Durant cette période, l’Espagne s’efforce d’organiser politiquement et économiquement sa vaste colonie.
Les Espagnols commencent à cultiver la terre et à exploiter les mines d’or et d’argent.
Sur les ruines et les vestiges d’une économie socialiste, ils jettent les bases d’une économie féodale.
Mais l’Espagne n’envoie pas une force colonisatrice importante au Pérou, tout comme elle n’en envoie pas dans ses autres possessions.
La faiblesse de l’empire espagnol réside précisément dans son caractère et sa structure, davantage militaires et ecclésiastiques que politiques et économiques.
De larges bandes de pioneers ne débarquent pas dans les colonies espagnoles comme elles le font sur les côtes de la Nouvelle-Angleterre.
Presque rien ne débarque en Amérique espagnole, hormis des vice-rois, des courtisans, des aventuriers, des ecclésiastiques, des médecins et des soldats.
Par conséquent, aucune véritable force colonisatrice ne se forme au Pérou.
La population de Lima [la « ville des rois » capitale de la Vice-royauté du Pérou c’est-à-dire pratiquement toute l’Amérique du Sud] se compose d’une petite cour, d’une bureaucratie, de quelques couvents, d’inquisiteurs, de marchands, de domestiques et d’esclaves.
Le pioneer espagnol manquaient également de capacité à créer des groupes de travail. Au lieu d’utiliser les Indiens, il semblait vouloir les exterminer.
Les colonisateurs n’étaient pas suffisamment autosuffisants pour créer une économie solide et organique.
L’organisation coloniale a échoué dès sa fondation.
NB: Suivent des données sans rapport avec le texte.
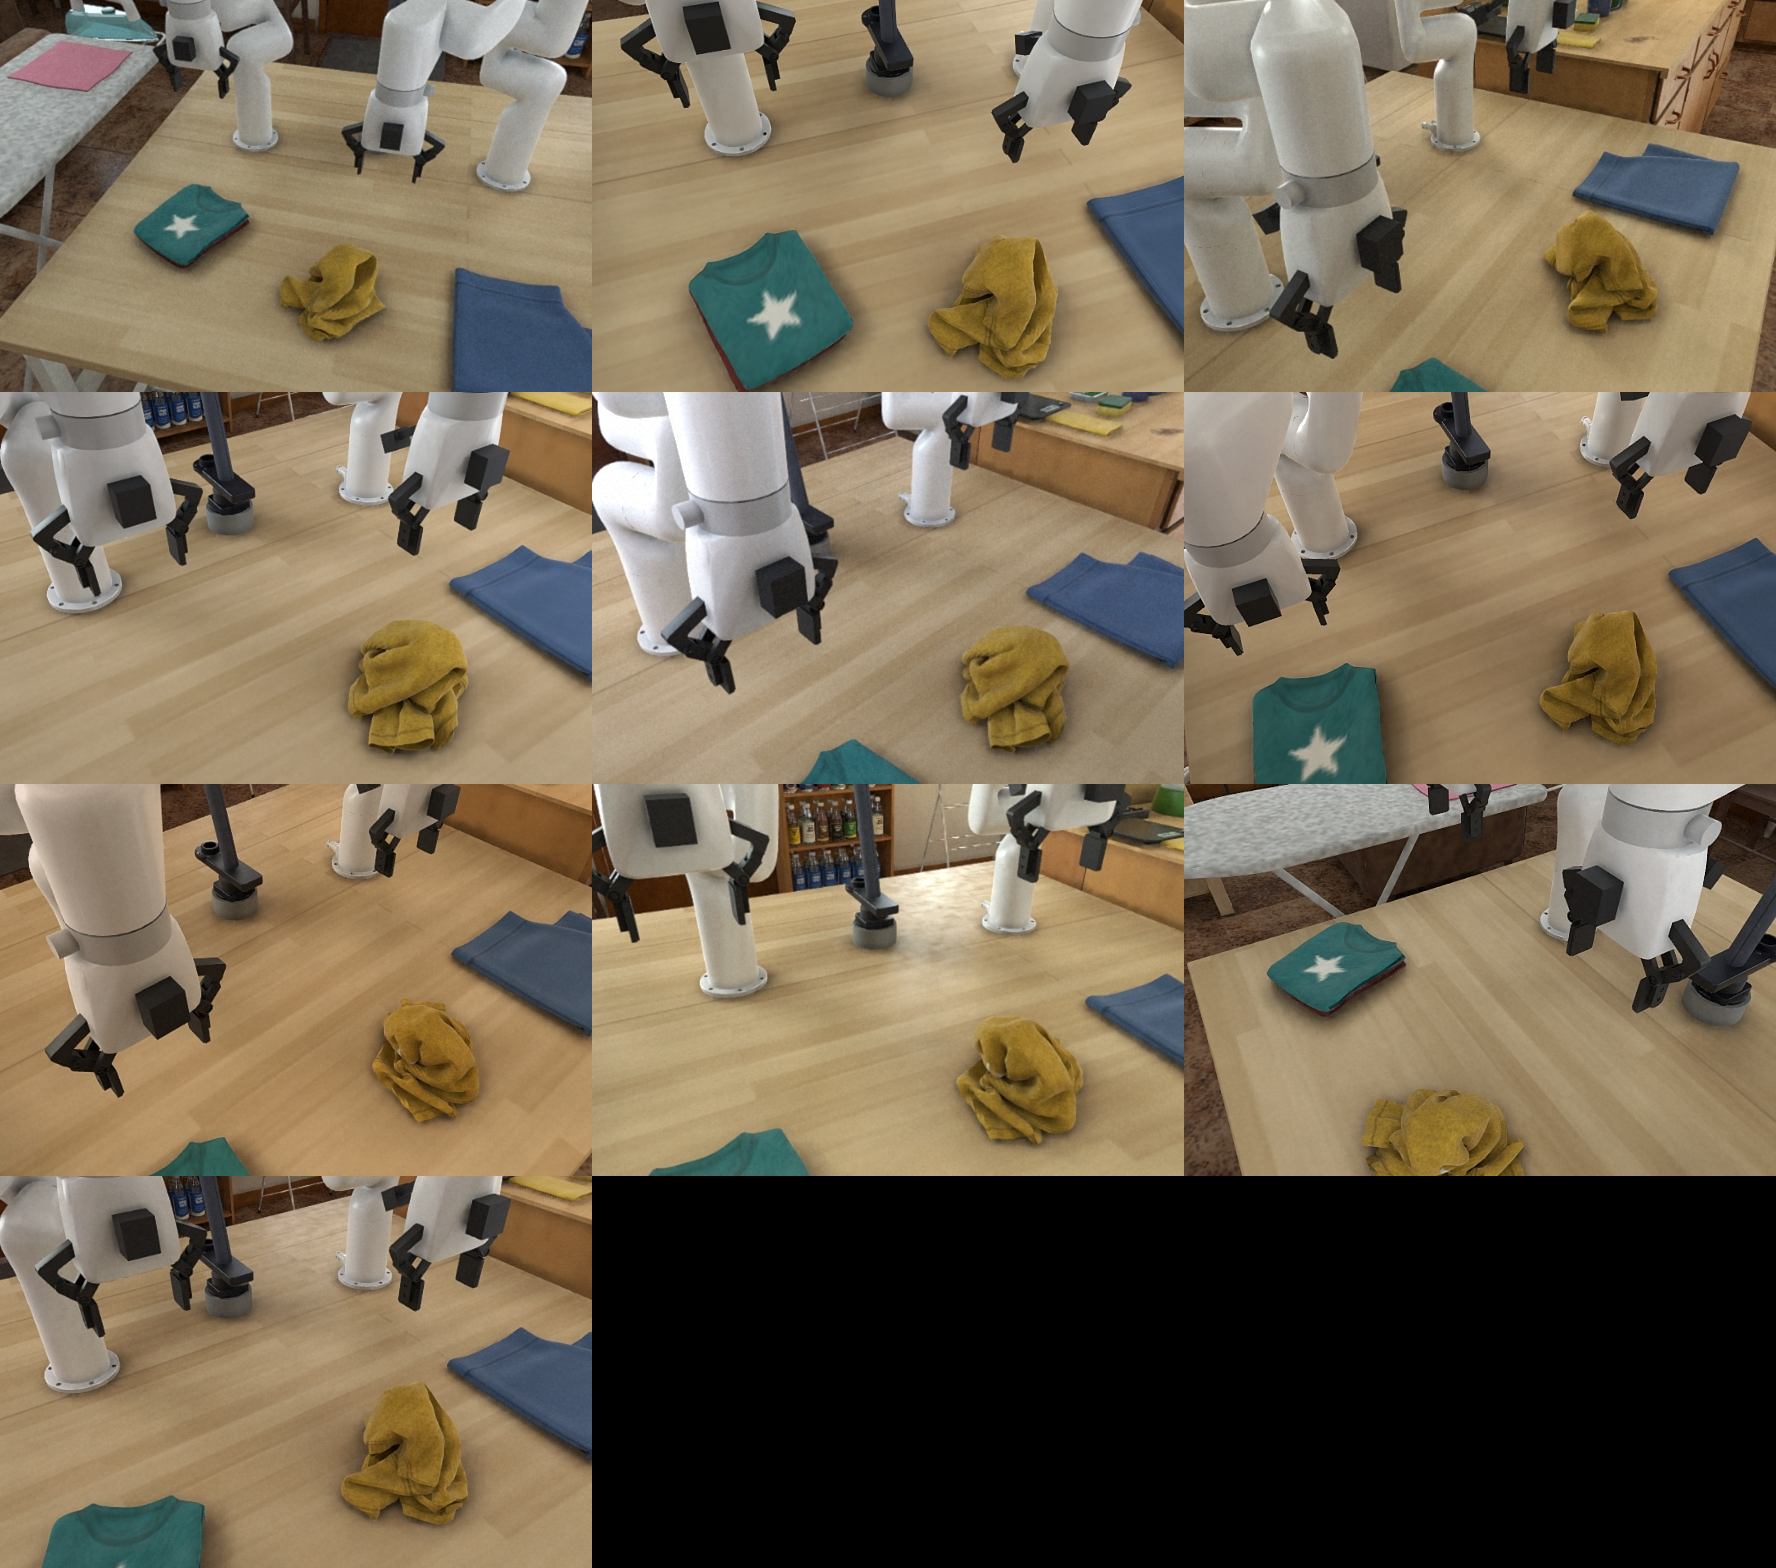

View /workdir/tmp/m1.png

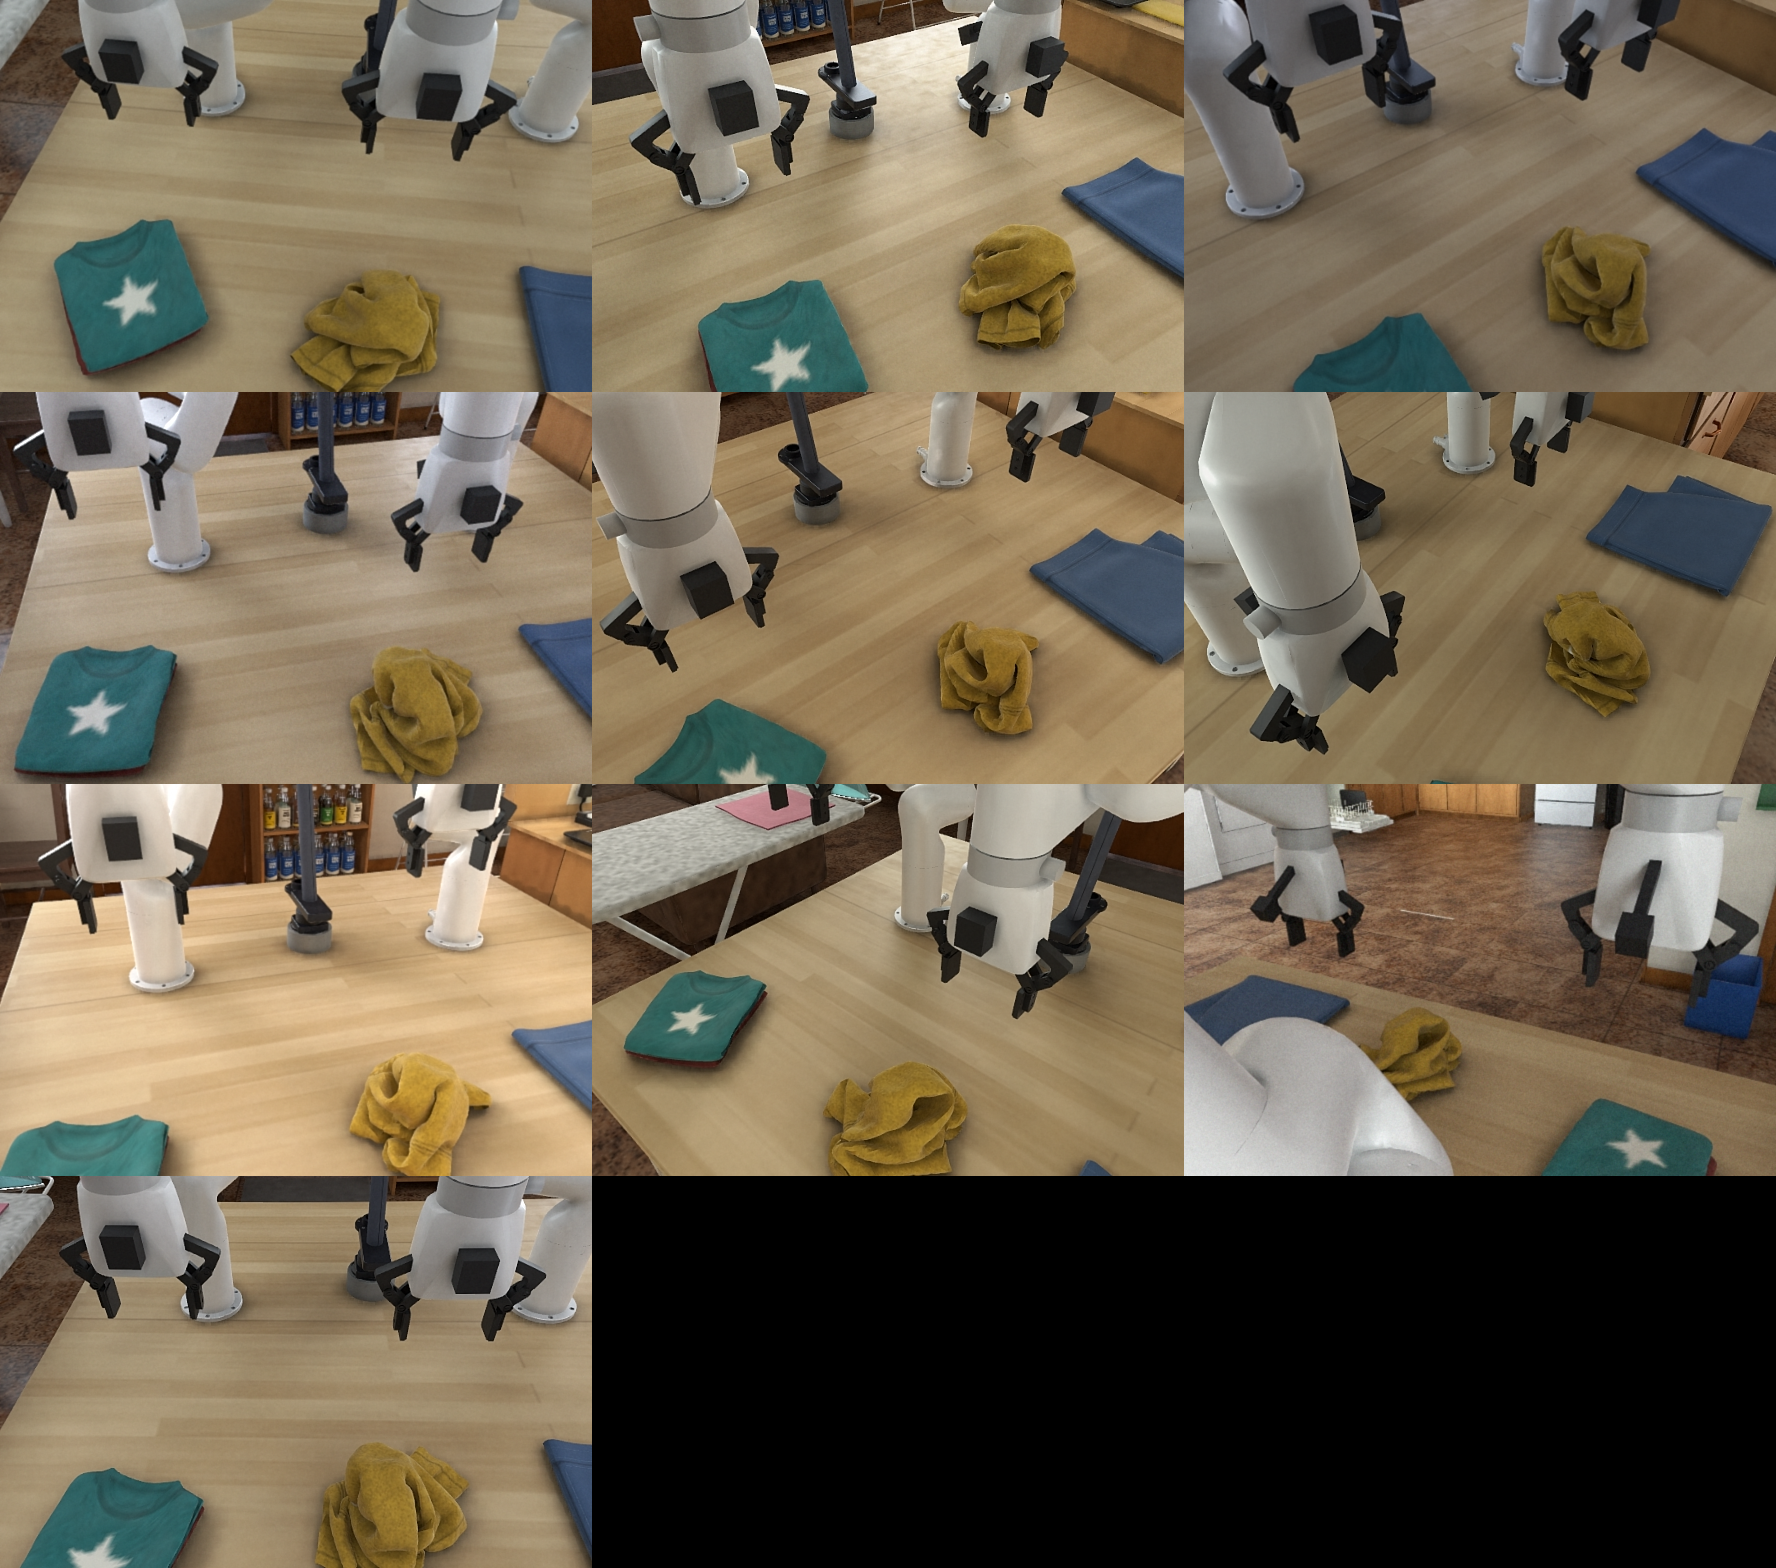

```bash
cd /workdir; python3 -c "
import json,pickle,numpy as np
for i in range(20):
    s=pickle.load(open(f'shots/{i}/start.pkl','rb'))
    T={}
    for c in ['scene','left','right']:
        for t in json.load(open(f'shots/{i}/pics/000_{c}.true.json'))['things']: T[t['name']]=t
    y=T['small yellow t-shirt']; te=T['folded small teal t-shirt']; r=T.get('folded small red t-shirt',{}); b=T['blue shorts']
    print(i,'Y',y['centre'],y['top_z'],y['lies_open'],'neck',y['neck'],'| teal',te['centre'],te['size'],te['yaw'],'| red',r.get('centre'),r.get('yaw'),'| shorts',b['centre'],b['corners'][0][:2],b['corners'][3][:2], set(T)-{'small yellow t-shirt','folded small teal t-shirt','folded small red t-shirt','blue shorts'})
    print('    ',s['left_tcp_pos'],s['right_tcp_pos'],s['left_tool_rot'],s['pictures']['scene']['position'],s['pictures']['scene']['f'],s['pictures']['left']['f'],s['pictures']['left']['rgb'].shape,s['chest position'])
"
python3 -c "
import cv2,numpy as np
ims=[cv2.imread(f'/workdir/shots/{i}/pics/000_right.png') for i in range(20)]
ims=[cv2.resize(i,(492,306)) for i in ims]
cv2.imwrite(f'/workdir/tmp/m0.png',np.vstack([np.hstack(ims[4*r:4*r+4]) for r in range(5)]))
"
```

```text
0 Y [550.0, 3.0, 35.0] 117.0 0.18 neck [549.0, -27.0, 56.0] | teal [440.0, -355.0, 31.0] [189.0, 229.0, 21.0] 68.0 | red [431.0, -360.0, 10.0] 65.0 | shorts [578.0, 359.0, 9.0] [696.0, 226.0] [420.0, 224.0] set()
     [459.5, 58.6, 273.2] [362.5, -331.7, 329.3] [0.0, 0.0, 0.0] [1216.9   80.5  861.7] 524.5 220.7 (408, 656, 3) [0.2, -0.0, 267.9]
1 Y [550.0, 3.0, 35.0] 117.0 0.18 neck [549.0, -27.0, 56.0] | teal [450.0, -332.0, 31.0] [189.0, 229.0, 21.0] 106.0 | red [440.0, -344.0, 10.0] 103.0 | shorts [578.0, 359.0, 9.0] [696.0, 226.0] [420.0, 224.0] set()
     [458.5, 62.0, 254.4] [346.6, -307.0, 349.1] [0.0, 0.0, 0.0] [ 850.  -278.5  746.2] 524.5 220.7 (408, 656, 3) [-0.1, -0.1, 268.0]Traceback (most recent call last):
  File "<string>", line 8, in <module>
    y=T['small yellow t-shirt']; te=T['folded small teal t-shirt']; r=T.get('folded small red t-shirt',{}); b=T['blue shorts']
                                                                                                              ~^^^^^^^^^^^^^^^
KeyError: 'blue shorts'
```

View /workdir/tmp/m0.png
Elle manquait de base démographique.
Les Espagnols et les métis étaient trop peu nombreux pour exploiter les richesses du territoire à grande échelle.
De plus, comme les haciendas côtières nécessitaient l’importation d’esclaves noirs, les éléments et les caractéristiques d’une société féodale se sont mêlés à ceux d’une société esclavagiste. »
José Carlos Mariátegui présente ici de manière limpide la nature de la colonisation espagnole, avec son impact ; c’est ce qui lui permet de comprendre l’évolution en cours, les tendances de fond.
Il est l’exemple d’une pensée s’élevant à la hauteur de toute une époque.